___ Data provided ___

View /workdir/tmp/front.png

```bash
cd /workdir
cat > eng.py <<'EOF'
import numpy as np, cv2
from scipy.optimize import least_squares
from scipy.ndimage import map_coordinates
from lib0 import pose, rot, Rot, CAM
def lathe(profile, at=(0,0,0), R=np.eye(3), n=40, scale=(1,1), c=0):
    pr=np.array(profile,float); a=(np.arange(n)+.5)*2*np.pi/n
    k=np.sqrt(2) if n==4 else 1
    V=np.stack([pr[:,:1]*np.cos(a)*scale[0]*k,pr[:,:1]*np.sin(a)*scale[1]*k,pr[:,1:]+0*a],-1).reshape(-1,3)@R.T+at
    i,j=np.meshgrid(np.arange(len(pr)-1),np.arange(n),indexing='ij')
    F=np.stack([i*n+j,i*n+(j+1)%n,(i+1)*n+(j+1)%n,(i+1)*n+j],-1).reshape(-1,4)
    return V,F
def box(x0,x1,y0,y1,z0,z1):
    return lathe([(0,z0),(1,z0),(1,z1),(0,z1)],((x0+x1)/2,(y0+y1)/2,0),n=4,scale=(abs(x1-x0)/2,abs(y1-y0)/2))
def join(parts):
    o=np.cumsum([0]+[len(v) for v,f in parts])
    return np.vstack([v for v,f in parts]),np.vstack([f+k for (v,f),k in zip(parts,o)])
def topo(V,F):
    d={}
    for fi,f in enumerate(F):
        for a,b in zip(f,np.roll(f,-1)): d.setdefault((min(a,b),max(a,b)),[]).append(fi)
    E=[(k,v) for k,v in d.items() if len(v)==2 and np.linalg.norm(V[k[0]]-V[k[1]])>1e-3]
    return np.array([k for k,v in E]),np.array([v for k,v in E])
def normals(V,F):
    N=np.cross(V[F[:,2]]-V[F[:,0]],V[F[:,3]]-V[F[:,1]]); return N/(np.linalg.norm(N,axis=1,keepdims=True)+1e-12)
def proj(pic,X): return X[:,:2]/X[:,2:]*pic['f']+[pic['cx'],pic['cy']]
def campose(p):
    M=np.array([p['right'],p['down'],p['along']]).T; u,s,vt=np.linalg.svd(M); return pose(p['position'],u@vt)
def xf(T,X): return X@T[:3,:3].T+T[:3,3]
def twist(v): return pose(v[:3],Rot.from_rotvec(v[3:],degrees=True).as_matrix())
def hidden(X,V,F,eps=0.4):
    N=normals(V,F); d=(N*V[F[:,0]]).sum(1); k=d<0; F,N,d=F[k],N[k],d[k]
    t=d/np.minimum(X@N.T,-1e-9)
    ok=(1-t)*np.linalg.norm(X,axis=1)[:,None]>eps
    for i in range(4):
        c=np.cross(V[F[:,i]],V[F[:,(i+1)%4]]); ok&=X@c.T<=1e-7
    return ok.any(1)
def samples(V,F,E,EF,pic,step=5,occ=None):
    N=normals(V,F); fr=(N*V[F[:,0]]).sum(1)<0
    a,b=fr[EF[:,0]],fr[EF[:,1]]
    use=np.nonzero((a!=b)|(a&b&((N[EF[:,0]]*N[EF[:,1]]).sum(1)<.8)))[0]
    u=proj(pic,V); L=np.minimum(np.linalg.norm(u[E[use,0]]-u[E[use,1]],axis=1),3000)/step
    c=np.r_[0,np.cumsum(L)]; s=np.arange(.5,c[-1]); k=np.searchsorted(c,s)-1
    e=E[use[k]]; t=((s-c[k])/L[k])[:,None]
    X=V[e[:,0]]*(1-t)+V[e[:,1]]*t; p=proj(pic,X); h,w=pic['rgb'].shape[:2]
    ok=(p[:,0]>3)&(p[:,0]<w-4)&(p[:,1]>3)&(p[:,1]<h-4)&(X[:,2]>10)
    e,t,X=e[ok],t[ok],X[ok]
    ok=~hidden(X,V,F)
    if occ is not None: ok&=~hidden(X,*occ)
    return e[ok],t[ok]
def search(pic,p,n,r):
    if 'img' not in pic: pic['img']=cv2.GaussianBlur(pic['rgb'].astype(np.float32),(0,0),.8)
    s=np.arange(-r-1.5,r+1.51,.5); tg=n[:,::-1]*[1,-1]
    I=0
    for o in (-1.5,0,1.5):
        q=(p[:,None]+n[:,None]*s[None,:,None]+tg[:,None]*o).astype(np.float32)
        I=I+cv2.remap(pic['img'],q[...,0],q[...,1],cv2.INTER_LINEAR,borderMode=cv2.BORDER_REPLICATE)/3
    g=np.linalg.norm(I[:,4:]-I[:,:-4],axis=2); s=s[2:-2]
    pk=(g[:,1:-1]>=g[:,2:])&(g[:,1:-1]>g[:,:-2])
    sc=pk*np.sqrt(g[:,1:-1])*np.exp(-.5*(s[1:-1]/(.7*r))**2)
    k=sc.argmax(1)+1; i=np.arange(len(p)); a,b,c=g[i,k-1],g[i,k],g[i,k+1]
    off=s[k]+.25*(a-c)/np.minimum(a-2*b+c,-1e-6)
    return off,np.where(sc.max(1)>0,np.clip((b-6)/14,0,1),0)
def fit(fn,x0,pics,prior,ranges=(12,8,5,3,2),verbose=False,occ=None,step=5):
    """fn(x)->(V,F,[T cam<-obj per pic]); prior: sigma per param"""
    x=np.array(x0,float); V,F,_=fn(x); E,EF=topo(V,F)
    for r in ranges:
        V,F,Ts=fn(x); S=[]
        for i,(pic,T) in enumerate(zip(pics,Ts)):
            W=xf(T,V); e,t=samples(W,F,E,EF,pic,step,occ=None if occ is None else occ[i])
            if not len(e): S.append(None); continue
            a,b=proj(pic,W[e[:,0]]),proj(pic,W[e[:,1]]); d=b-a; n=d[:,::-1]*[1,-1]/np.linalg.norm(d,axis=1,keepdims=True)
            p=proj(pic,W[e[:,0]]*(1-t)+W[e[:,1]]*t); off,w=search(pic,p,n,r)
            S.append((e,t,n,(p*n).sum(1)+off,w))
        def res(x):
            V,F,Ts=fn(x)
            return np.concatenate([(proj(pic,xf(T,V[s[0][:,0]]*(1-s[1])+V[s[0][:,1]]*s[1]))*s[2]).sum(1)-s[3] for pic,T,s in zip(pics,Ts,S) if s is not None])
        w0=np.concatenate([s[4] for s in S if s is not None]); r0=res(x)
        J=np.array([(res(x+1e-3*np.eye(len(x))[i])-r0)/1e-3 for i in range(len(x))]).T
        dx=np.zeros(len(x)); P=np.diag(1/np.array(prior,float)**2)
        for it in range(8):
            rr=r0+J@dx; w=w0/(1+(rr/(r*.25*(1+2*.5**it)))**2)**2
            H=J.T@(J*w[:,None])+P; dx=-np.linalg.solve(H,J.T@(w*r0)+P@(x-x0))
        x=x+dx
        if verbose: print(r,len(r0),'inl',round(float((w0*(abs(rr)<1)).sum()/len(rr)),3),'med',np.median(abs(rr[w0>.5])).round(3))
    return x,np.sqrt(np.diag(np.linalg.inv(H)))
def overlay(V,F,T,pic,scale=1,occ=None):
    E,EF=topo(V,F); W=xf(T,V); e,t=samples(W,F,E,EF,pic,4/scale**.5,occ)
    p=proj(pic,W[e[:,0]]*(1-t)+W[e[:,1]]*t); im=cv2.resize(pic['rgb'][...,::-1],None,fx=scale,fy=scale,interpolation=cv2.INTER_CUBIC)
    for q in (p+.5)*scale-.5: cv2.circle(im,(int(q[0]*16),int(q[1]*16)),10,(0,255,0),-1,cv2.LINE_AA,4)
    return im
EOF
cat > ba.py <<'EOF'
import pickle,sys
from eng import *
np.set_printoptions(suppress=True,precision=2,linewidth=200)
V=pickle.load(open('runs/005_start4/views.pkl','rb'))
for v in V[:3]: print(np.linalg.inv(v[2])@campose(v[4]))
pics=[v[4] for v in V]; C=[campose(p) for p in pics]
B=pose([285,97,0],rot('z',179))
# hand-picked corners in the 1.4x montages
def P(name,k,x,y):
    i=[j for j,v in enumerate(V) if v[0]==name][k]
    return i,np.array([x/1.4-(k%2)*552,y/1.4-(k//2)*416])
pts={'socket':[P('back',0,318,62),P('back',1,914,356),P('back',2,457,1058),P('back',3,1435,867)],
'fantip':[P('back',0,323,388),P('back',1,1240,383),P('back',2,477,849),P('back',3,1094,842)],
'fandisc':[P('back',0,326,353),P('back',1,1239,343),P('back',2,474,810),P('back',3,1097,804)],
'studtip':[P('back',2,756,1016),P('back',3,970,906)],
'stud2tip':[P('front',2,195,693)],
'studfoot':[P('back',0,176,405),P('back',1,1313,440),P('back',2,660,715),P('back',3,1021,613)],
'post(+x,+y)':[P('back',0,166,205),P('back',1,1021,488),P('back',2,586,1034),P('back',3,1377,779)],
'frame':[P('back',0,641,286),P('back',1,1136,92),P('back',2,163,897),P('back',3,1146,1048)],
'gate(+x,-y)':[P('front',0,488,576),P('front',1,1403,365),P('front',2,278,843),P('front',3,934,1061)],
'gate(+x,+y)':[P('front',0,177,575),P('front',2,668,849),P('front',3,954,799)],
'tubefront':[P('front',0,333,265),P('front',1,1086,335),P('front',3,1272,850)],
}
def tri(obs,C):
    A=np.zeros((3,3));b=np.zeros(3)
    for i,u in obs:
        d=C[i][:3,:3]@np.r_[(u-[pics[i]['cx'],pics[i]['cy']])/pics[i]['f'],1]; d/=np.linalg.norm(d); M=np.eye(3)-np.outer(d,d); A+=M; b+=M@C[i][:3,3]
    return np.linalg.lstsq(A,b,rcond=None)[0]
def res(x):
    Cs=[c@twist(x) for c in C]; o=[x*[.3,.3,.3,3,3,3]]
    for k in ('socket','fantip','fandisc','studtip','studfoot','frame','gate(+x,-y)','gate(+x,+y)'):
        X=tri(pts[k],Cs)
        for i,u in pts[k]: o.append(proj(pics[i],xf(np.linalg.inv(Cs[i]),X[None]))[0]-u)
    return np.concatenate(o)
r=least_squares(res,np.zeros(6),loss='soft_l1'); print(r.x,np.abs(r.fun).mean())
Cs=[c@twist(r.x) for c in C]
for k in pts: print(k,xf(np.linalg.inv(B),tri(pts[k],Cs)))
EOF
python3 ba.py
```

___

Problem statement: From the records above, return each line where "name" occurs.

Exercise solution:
def P(name,k,x,y):
    i=[j for j,v in enumerate(V) if v[0]==name][k]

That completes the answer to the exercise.